Uno de los asuntos de la nueva novela de Mario Vargas Llosa es distintivo del género telenovela: la empleada doméstica se casa con su patrón que es multimillonario. Y quizá no sea el único. Otros temas y conflictos podrían ser tierra fértil para libretistas de televisión: el hijo que extorsiona al padre, el anciano adúltero que mantiene a su amante más joven, el hombre al que le achacan un hijo que no es suyo, los dos hijos que quieren la muerte del padre para obtener la herencia. Se trata, al fin de cuentas, de un melodrama.
Y el libro abiertamente se reconoce como tal. En la página 285 dice que estos tiempos están más cerca de las telenovelas que de los clásicos de la literatura: “Dios mío, qué historias que teje la vida cotidiana; no eran obras maestras, estaban más cerca de los culebrones venezolanos, brasileños, colombianos y mexicanos que de Cervantes y Tolstoi, sin duda”. Un culebrón donde, además, tienen entrada desde la crisis económica europea hasta el cantante canadiense Justin Biebier. Y el diablo (o una misteriosa presencia que se le parece). Y el arte. Y los museos. Y el lenguaje de Piura. Y los boleros.
Porque la literatura –la novela en concreto– por momentos es más un asunto del “cómo” que del “qué”. Y esas historias, que podrían estar a las 4 de la tarde en la televisión, están configuradas y relacionadas como un sistema narrativo que desembarca en otros terrenos, estos sí claramente de la literatura: la corrupción doméstica, la condición que pude surgir en el seno de los individuos y que los lleva en contra –incluso– de su familia. Y en ese entorno –entre amores, intrigas cotidianas, herencias, Goya o Tamara Lempicka–, surgen los héroes discretos; los desconocidos que van por ahí en luchas anónimas.
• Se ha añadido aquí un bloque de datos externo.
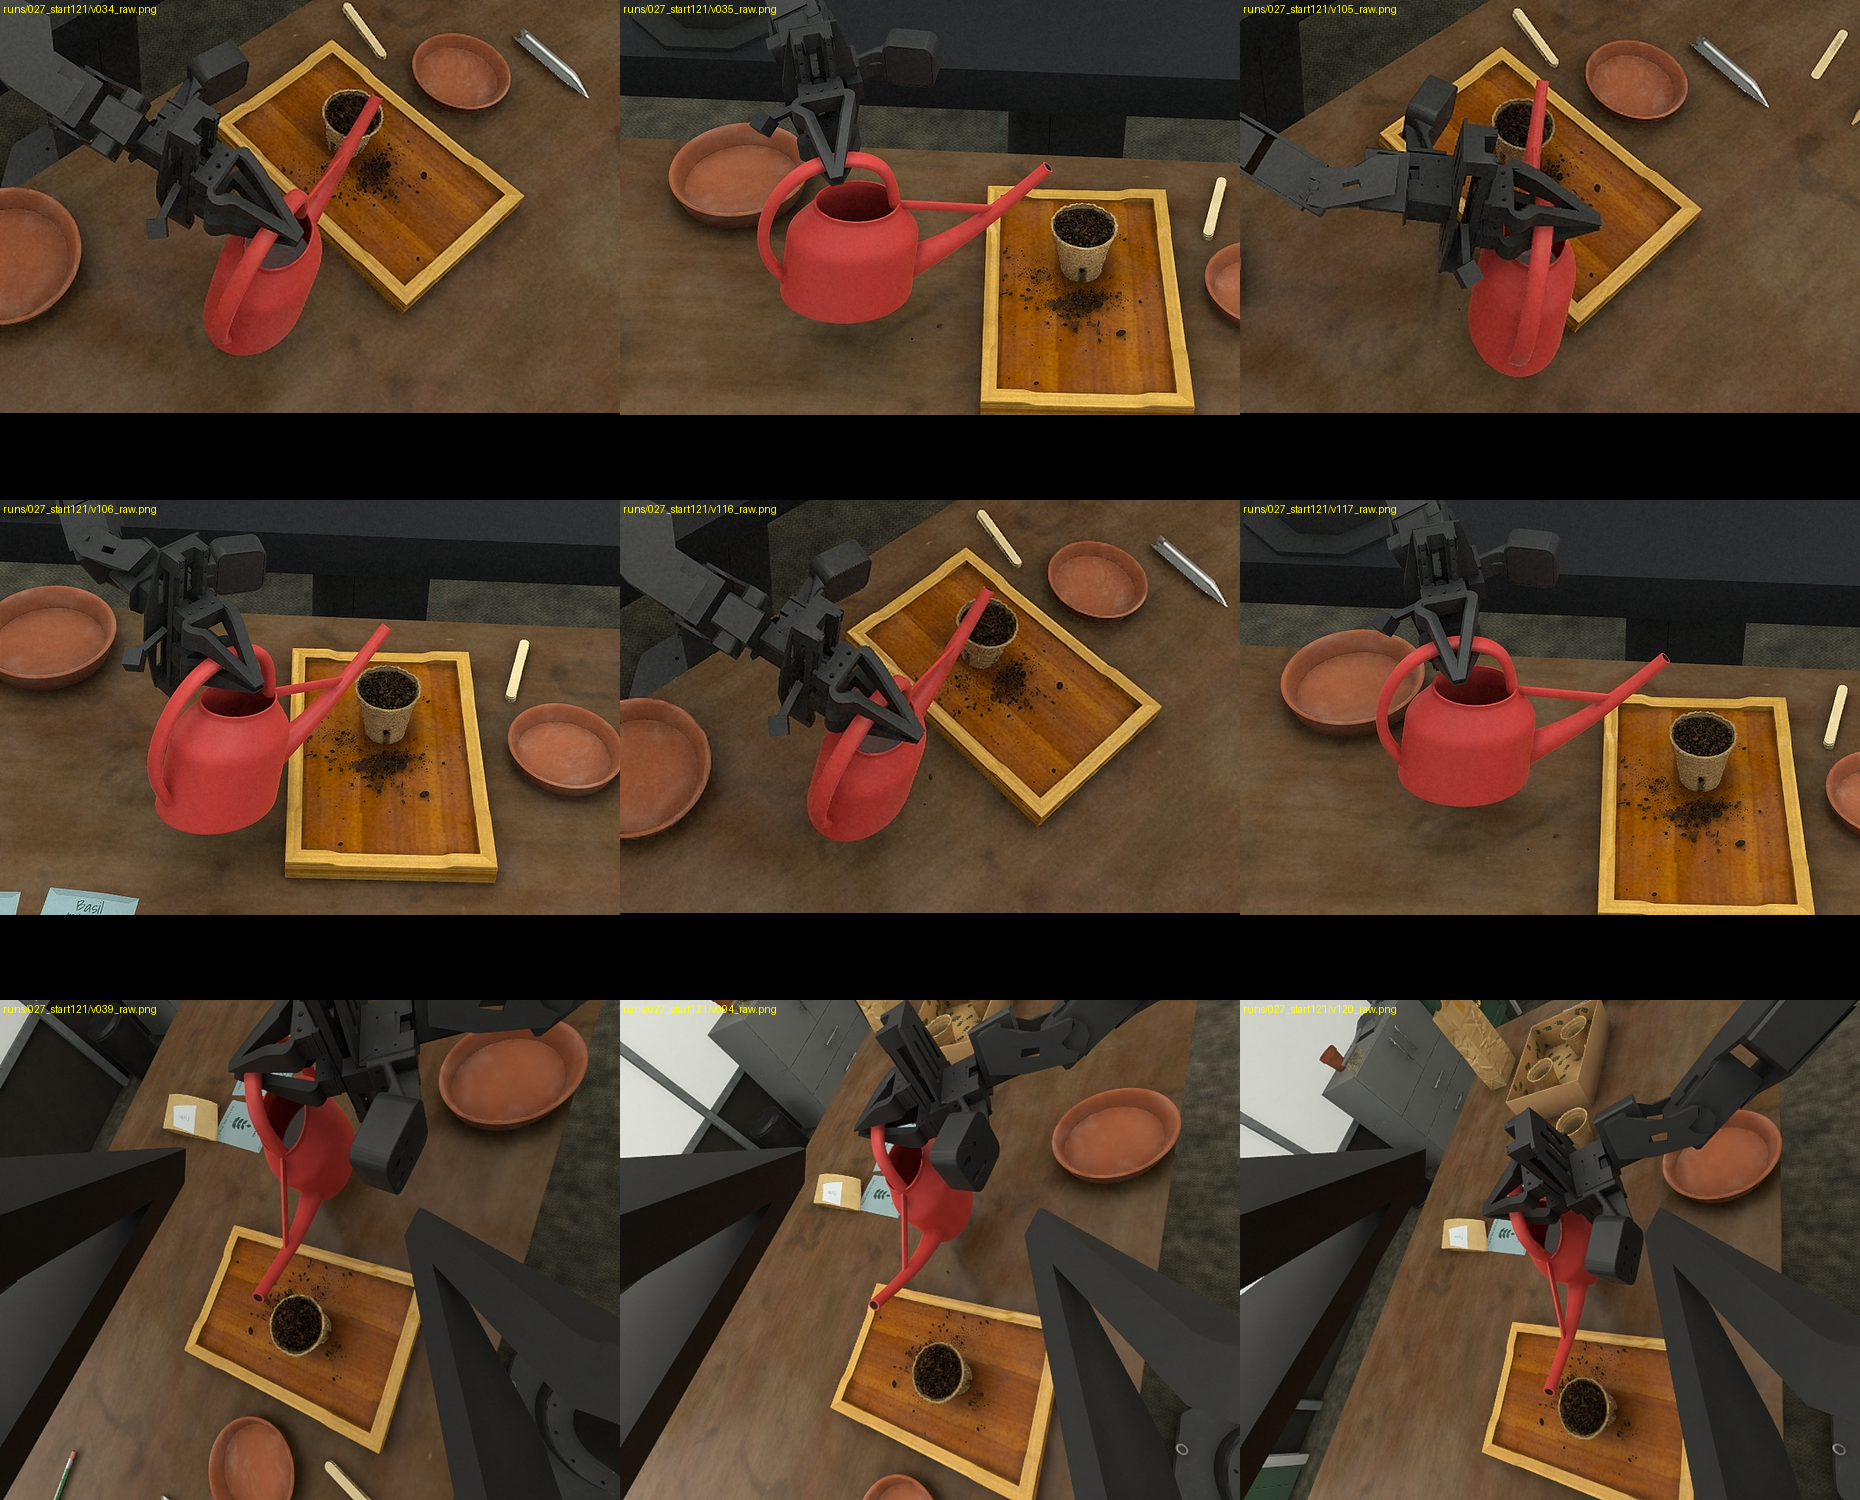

Lo que cuenta: el asunto que podría ser de telenovela, o de anécdota, o de chisme de barrio; y cómo lo cuenta: el entramado narrativo, el dispositivo libro, los hilos de tensión y puntos de giro, forjados por el que domina el oficio de contar por escrito. Con un contexto que parecen salir a flote. Porque no hay duda que la novela planteó un reto para el escritor: regresar al género tras el premio Nobel de Literatura (los novelistas que hacen arte sin las sombras del entorno: reconocimiento, fama, ventas, prestigio son tal vez sólo un asunto de la ficción). Y en ese posible ambiente, en esa certeza de que se está en la cima, la respuesta de Mario Vargas Llosa fue volver.
Regresar a sus propios libros. Entonces aparece la larga lista de personajes y novelas que están dentro de El héroe discreto. Y la estructura, el tono, los lugares (Piura y Lima). Y el artificio del novelista, el juego de la literatura. Hipotexto e hipertexto, dirían los académicos. Nostalgia, podría ser la palabra para los lectores a secas. Homenaje, sería el motivo del novelista. Vuelven Don Rigoberto, el sargento Lituma, Fonchito, Lucrecia. Regresan a una “vida” que había quedado en pausa en otros libros.
Por eso es un libro Vargas Llosa en todos los sentidos. De los hilos anecdóticos y los personajes que regresan a esa estructura asombrosa que teje los tiempos a fuerza de diálogos que van y vienen con magia. Como el primer Vargas Llosa, de La ciudad y los perros, que asombró con esa técnica que algunos llamaron “vasos comunicantes”: la voz como indicativo del tiempo de la narración, aquel gesto que un lector suyo subrayaría sin duda aunque la página no tuviera título o marca de procedencia. Su gran logro, más tangible que la medalla de Estocolmo, y la ambición de todo escritor: la voz propia.